Molly se cambió al colegio The Day, donde las madres no llevaban el diamante Krupp el día de la fiesta y a los chicos no los iban a buscar en limusinas. (Muchos de los alumnos de los colegios privados de Nueva York iban a clase en limusinas en los años ochenta, antes de que a sus padres los mandaran a la cárcel.)
Yo siempre estaba en aprietos o sin dinero, pero de algún modo me las arreglé para pagar las facturas y cuidar de mi hija. Incluso aprendí a ser una madre decente. Finalmente Jon y yo dejamos de demandarnos uno al otro e iniciamos conversaciones. A veces incluso recordábamos los viejos tiempos y por qué nos amábamos uno al otro. Y a Molly se le iluminaba la cara como con un millar de velas.
No puedo esperar ser yo la que cuente su parte en la historia, aunque sé que no me resultará fácil. Hasta que Molly se haga cargo de ella, la historia real seguirá sin contar. Le toca a ella contarla, no a mí.
En el divorcio todo es a la vez vulgar y único. Dos escritores -enfrentándose a la fama, el rechazo, los problemas de dinero, y su propio dolor- tratan de educar a una hija. La hija que educan resulta que es como los dos, aunque como ella misma por encima de todo: tremendamente divertida, cínica, maestra en los juegos de palabras. Tenía que serlo para sobrevivir a sus padres.
Mi generación está sembrada de divorcios. Volviendo la vista atrás, muchas veces nos preguntamos por qué. ¿Qué ganamos con no seguir juntos que les venga bien a nuestros hijos? ¿Ganamos algo, en definitiva?

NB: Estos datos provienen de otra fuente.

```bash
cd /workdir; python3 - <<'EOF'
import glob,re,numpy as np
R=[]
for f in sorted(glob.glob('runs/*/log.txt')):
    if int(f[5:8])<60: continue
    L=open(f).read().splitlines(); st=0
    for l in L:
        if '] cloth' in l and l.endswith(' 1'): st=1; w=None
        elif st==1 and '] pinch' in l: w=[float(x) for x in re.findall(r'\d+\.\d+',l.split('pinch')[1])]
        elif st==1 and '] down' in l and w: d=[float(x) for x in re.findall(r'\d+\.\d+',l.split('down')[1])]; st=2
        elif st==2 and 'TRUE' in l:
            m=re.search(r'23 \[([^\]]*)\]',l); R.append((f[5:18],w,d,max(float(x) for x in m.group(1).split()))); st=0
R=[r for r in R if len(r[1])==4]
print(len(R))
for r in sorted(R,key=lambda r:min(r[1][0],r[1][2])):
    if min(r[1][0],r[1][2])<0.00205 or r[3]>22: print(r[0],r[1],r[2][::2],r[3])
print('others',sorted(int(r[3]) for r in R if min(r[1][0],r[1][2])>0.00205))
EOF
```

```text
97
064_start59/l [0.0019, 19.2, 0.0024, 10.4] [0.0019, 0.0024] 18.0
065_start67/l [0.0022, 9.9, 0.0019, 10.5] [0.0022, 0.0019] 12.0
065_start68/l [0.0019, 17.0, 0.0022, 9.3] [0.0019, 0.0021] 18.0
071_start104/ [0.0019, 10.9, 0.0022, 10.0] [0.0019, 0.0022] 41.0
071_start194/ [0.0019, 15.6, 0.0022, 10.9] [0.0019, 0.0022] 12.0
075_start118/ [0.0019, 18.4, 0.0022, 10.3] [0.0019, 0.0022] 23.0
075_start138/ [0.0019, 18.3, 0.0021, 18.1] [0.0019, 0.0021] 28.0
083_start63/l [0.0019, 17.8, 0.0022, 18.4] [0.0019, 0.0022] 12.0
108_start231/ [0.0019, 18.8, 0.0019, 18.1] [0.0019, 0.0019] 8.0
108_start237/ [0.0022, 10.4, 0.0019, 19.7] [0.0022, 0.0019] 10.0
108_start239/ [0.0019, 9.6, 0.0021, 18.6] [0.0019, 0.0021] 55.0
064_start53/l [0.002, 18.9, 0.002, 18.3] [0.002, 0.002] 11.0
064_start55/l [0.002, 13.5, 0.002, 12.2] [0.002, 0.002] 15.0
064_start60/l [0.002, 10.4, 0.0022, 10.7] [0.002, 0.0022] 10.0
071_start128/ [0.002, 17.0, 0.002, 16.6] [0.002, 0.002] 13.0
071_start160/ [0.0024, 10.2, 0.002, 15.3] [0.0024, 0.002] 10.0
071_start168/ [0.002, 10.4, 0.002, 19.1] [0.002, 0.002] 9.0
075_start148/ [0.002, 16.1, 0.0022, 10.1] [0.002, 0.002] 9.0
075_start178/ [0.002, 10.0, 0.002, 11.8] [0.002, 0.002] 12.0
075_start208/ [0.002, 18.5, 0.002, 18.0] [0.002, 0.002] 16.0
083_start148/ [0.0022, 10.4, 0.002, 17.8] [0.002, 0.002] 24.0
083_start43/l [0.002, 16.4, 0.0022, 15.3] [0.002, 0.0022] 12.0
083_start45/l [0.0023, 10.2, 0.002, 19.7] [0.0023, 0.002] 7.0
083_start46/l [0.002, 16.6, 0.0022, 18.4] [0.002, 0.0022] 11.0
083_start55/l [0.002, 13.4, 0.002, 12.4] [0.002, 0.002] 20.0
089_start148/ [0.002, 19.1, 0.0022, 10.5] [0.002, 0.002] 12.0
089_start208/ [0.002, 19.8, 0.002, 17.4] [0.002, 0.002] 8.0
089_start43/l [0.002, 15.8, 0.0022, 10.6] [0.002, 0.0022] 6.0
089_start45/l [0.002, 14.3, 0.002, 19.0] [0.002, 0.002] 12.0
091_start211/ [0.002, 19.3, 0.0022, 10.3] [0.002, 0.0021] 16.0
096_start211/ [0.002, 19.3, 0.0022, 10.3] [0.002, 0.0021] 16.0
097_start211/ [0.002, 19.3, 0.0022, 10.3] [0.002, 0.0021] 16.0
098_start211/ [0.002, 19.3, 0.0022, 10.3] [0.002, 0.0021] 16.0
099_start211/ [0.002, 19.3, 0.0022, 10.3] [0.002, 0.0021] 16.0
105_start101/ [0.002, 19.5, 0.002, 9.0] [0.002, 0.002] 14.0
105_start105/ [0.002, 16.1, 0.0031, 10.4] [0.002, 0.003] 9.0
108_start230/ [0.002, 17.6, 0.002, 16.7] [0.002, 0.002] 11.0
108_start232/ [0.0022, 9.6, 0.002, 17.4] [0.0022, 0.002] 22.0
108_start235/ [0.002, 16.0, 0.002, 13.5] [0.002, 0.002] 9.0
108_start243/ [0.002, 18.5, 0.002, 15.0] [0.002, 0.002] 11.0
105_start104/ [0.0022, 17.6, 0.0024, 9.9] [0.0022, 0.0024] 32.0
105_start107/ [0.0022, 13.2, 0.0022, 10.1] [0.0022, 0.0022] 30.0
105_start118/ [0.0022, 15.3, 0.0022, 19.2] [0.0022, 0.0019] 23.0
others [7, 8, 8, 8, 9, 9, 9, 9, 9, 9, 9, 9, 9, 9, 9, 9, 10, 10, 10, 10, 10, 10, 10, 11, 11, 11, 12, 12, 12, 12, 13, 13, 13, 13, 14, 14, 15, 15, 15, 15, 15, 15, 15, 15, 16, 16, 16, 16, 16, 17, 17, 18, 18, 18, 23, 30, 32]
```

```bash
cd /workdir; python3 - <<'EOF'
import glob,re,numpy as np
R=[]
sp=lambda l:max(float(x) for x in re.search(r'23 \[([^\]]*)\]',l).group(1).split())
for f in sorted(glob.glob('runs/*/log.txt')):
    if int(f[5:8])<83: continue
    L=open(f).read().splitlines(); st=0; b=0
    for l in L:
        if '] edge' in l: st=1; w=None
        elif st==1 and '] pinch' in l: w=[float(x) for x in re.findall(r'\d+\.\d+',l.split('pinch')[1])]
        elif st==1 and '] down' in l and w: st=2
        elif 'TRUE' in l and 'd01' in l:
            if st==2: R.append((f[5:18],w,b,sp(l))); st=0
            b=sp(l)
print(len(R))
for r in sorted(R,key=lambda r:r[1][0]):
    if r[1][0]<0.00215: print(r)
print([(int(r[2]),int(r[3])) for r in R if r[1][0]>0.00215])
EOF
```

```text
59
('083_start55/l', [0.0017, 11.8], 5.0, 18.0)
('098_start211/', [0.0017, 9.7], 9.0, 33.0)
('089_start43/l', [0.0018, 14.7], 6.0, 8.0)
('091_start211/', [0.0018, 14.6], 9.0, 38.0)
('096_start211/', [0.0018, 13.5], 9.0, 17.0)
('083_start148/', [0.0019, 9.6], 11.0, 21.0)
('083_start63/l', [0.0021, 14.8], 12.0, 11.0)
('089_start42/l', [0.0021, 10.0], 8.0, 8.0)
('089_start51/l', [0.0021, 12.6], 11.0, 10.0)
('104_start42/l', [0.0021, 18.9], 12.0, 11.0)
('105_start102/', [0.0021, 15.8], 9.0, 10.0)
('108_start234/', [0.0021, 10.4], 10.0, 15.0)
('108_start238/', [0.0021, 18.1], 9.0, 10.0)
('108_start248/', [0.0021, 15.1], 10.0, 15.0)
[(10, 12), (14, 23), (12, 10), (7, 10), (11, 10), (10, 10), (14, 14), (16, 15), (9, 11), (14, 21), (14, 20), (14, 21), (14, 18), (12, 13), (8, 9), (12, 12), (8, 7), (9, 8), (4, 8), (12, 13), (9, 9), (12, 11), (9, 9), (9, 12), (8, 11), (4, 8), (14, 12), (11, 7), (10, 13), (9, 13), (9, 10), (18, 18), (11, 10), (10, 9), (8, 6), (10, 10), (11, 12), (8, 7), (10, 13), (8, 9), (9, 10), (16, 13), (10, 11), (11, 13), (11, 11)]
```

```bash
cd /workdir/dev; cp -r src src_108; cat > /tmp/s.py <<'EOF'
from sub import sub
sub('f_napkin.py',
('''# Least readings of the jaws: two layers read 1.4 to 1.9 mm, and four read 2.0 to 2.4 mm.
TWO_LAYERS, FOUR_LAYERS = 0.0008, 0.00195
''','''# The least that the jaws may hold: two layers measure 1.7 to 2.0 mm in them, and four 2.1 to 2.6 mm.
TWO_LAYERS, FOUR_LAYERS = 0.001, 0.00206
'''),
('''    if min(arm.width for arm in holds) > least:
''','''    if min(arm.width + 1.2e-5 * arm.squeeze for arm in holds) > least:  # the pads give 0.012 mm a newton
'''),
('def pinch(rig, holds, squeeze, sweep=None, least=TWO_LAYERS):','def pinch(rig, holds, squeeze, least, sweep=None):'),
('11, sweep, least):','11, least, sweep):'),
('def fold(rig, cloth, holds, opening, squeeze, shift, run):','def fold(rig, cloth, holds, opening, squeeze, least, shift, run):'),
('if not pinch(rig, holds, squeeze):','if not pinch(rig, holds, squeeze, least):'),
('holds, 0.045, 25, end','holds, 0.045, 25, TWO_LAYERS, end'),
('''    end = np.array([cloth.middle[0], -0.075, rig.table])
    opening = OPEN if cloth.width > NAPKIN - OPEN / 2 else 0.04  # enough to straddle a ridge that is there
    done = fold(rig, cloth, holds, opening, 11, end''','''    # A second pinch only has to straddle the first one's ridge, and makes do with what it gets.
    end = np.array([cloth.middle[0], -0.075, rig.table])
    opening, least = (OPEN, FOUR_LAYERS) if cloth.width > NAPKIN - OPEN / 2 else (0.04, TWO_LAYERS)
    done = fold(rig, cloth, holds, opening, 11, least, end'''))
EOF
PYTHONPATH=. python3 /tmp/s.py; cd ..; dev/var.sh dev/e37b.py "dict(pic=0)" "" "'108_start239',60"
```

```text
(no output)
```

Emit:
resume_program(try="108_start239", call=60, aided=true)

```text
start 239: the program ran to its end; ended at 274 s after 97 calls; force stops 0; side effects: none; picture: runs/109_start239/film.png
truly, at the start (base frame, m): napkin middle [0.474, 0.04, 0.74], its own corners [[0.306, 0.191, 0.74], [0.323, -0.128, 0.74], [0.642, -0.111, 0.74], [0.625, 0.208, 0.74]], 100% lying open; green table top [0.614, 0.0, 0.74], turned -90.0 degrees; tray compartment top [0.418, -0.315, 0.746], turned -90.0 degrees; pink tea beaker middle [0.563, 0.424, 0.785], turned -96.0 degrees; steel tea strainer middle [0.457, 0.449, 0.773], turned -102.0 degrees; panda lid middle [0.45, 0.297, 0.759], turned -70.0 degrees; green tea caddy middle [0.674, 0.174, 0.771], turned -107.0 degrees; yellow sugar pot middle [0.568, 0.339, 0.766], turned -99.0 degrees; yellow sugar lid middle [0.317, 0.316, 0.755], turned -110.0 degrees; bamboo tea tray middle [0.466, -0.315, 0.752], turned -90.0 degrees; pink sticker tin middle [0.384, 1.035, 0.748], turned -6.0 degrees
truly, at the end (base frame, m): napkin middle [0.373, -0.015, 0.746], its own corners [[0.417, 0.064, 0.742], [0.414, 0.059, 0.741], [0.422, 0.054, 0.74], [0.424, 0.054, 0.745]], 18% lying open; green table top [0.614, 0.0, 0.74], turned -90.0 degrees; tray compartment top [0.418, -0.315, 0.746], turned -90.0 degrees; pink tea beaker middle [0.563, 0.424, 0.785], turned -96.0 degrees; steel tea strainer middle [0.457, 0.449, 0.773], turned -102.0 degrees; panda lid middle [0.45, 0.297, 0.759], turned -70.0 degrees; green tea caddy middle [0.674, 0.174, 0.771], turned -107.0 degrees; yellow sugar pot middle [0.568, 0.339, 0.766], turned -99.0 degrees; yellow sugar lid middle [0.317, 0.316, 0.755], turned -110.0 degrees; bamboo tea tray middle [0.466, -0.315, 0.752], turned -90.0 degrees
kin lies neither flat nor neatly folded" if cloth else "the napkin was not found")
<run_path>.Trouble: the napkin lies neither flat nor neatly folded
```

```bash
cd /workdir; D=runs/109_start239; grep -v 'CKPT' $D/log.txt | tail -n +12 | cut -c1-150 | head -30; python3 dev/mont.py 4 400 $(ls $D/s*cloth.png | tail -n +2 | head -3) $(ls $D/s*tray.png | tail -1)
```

Éramos la generación que iba a vivir para siempre. Y hemos cumplido cincuenta años como todos los demás. No vamos a derrotar al malach hamovis, después de todo.
A veces parece que tanto nuestros hijos como nuestros padres eran más listos que nosotros. Nos encontramos entre el idealismo de los años treinta de nuestros padres y el cinismo de los años ochenta de nuestros hijos. En algún punto profundamente escondido de nosotros mismos, todavía creemos que lo único que necesitamos es amor, amor, amor. En algún punto profundo de nosotros mismos nos preguntamos cómo se nos ha puesto blanco el pelo. ¿Cómo demonios nos las arreglamos para ser mayores?
La maravilla es que nuestros hijos se hayan hecho mayores, a pesar de todo lo que hicimos para destrozarlos.